Each Spring, Quiet Valley makes its own maple sugar. We all love the sweet, sticky sap that comes from these types of trees for our pancakes and for adding to all sorts of recipes, such as maple ginger salmon. This past week we started tapping the trees around the farm. A good tap tree is about 10 to 20 inches in diameter, which makes the tree about 40 years old. A tap is drilled into the tree and a small metal tube called a spile is inserted into the tree. The sap runs down the spile and spills into a waiting container. In our case those are sterilized glass jars but these can be buckets or even special bags. I was really surprised to see that the sap was clear. (I had assumed it was going to be colored.)

The jars are collected twice a day, but with how quickly the sap is flowing now, it might be three times a day. Once enough maple sap is collected then we have a Maple Sugaring Event which is open to all members of Quiet Valley. During this event the sap is heated in big vats and refined into the syrup we love.

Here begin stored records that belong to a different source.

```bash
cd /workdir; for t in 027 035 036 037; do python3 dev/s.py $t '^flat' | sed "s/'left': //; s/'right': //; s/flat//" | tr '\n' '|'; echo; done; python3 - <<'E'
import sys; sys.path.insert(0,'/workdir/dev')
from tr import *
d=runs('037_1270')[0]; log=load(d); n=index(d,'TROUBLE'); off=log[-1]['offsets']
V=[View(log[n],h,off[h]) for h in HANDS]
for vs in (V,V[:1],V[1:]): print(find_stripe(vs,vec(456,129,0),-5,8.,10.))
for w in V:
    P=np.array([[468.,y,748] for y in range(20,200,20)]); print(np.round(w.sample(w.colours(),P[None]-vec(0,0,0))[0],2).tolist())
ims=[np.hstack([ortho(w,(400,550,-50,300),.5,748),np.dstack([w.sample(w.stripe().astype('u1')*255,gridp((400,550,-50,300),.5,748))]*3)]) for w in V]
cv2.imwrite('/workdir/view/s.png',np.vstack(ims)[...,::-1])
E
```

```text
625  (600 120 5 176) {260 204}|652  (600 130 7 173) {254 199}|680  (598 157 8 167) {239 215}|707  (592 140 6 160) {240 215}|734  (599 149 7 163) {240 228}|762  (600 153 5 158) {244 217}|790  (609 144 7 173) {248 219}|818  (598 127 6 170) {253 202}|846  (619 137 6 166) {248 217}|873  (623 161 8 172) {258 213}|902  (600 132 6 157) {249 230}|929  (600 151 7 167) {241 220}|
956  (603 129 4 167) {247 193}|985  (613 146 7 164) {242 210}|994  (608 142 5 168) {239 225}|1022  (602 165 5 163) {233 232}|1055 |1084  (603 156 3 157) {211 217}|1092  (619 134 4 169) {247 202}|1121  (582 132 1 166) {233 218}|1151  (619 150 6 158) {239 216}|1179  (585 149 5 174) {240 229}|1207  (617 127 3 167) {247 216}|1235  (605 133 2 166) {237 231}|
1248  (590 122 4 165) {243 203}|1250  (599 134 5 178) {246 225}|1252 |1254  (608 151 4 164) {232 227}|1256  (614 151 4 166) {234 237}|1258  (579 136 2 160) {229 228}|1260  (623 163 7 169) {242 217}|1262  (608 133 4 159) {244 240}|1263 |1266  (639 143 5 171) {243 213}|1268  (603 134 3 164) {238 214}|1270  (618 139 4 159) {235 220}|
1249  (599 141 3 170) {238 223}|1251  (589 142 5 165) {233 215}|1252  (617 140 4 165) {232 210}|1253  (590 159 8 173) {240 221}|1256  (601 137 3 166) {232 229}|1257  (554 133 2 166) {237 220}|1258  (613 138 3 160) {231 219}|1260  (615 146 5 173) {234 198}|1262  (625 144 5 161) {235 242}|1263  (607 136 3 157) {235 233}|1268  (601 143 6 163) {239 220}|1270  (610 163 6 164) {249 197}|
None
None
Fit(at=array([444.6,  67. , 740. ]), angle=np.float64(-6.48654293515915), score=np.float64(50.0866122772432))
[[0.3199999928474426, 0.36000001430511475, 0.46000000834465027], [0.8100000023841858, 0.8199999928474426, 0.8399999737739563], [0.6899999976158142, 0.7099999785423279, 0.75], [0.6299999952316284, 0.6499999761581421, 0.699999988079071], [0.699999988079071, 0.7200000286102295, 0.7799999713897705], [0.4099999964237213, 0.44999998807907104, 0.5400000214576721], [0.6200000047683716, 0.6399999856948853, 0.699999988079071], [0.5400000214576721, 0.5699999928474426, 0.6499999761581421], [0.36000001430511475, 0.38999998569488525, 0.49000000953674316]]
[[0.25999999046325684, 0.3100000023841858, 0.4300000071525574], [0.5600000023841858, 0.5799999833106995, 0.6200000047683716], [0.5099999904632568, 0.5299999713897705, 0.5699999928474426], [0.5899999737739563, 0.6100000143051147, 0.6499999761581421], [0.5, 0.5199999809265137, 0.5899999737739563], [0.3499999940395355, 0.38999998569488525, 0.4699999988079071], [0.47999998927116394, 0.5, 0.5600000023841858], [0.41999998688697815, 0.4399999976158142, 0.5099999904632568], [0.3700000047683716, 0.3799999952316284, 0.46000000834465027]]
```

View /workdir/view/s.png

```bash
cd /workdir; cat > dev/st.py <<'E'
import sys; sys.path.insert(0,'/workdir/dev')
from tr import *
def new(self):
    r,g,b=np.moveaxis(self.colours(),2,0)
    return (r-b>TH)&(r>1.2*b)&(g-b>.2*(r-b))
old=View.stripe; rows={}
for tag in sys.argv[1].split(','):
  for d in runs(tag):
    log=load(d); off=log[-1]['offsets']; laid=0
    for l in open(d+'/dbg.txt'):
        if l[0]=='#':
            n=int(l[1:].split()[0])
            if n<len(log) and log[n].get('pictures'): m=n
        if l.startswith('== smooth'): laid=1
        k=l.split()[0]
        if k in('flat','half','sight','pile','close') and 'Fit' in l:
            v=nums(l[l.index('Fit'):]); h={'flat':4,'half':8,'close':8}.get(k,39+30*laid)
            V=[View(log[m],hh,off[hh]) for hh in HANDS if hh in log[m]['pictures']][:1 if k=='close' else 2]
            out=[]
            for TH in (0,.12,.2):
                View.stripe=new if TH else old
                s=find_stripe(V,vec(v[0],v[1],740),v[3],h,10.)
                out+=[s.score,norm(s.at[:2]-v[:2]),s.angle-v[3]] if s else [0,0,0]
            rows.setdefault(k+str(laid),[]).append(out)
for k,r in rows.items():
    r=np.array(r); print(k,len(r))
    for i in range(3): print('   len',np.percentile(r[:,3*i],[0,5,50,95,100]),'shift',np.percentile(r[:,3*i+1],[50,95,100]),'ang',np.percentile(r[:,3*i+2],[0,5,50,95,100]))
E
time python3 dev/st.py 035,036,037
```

How does this work? During the summer, the trees store sugar and nutrients in their roots. In the Spring, when the weather begins to warm, the sap begins to return to the top of the tree to help grow the leaves. The best time to gather the sap is when it is warm during the day and cold at night. That way the sap runs better. You don’t have to stop at just tapping maple trees but can also tap birch trees, black walnuts, hickory and box elder. This Saturday, February 25th, we’ll be cooking down the sap and making maple sugar.